No sabía quién era, no deseaba hacer preguntas. Sólo tenía, me lo estaba repitiendo, como única defensa, el silencio. El silencio por nosotros. Me acerqué un poco más a la mesa y estuve palpando la terquedad de los huesos de la frente. Tal vez los cinco hombres esperaran algo más; y yo estaba dispuesto a todo. La bestia, siempre en el fondo del galpón, enumeraba ahora con su voz vulgar:
– La faz está manchada por un líquido azulado y sanguinolento que ha fluido por la boca y la nariz. Después de haberla lavado cuidadosamente, reconocemos en torno de la boca extensa escoriación con equimosis, y la impresión de las uñas hincadas en las carnes. Dos señales análogas existen debajo del ojo derecho, cuyo párpado inferior está fuertemente contuso. A más de las huellas de la violencia que han sido ejecutadas manifiestamente durante la vida, nótanse en el rostro numerosos desgarros, puntuados, sin rojez, sin equimosis, con simple desecamiento de la epidermis y producidos por el roce del cuerpo contra la arena. Vese una infiltración de sangre coagulada, a cada lado de la laringe. Los tegumentos están invadidos por la putrefacción y pueden distinguirse en ellos vestigios de contusiones o equimosis. El interior de la tráquea y de los bronquios contiene una pequeña cantidad de un líquido turbio, oscuro, no espumoso, mezclado con arena.

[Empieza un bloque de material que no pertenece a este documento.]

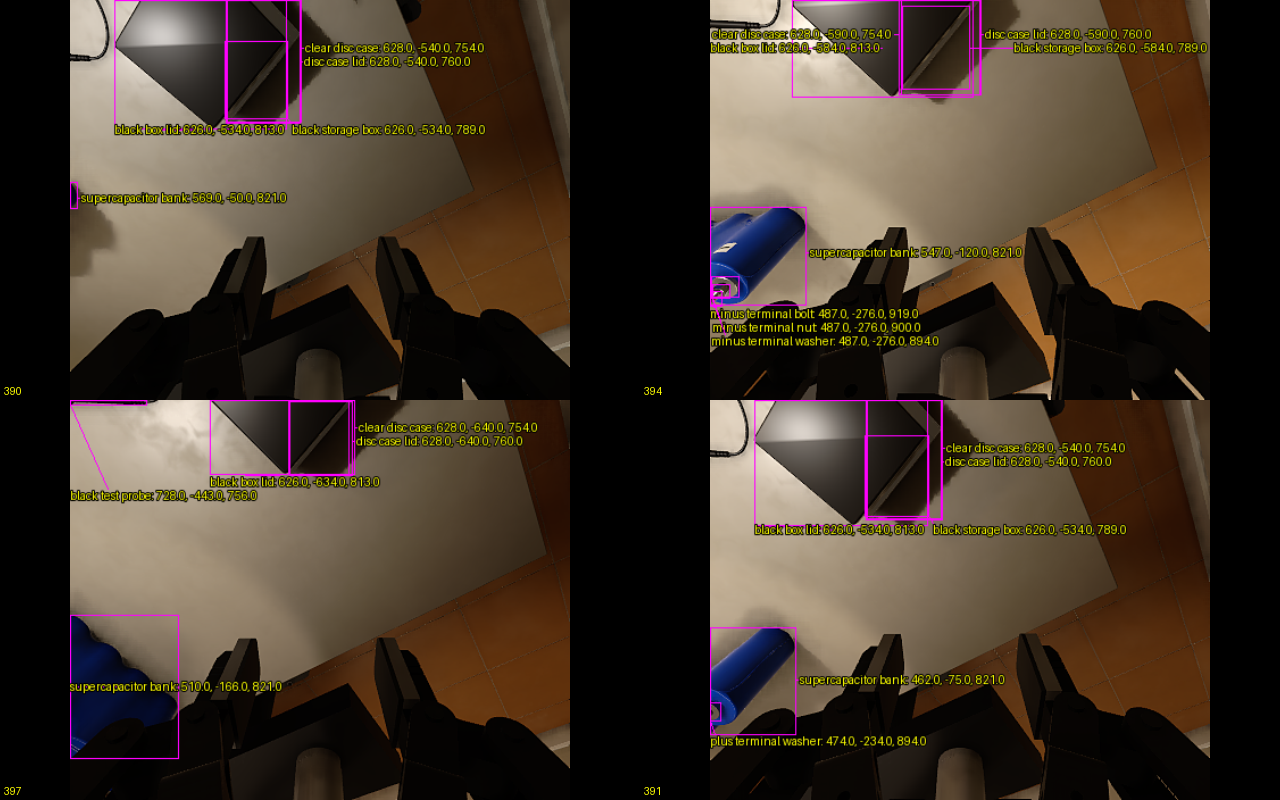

Era un buen responso, todo estaba perdido. Me incliné para besarle la frente y después, por piedad y amor, el líquido rojizo que le hacía burbujas entre los labios.
Pero la cabeza con su pelo endurecido, la nariz achatada, la boca oscura, alargada en forma de hoz con las puntas hacia abajo, lacias, goteantes, permanecía inmóvil, invariable su volumen en el aire sombrío que olía a sentina, más dura a cada paso de mis ojos por los pómulos y la frente y el mentón que no se resolvía a colgar. Me hablaban uno tras otro, el hombre alto y el rubio, como si realizaran un juego, golpeando alternativamente la misma pregunta. Luego el hombre alto soltó la lona, dio un salto y me sacudió de las solapas. Pero no creía en lo que estaba haciendo, bastaba mirarle los ojos redondos, y en cuanto le sonreí con fatiga, me mostró rápidamente los dientes, con odio y abrió la mano.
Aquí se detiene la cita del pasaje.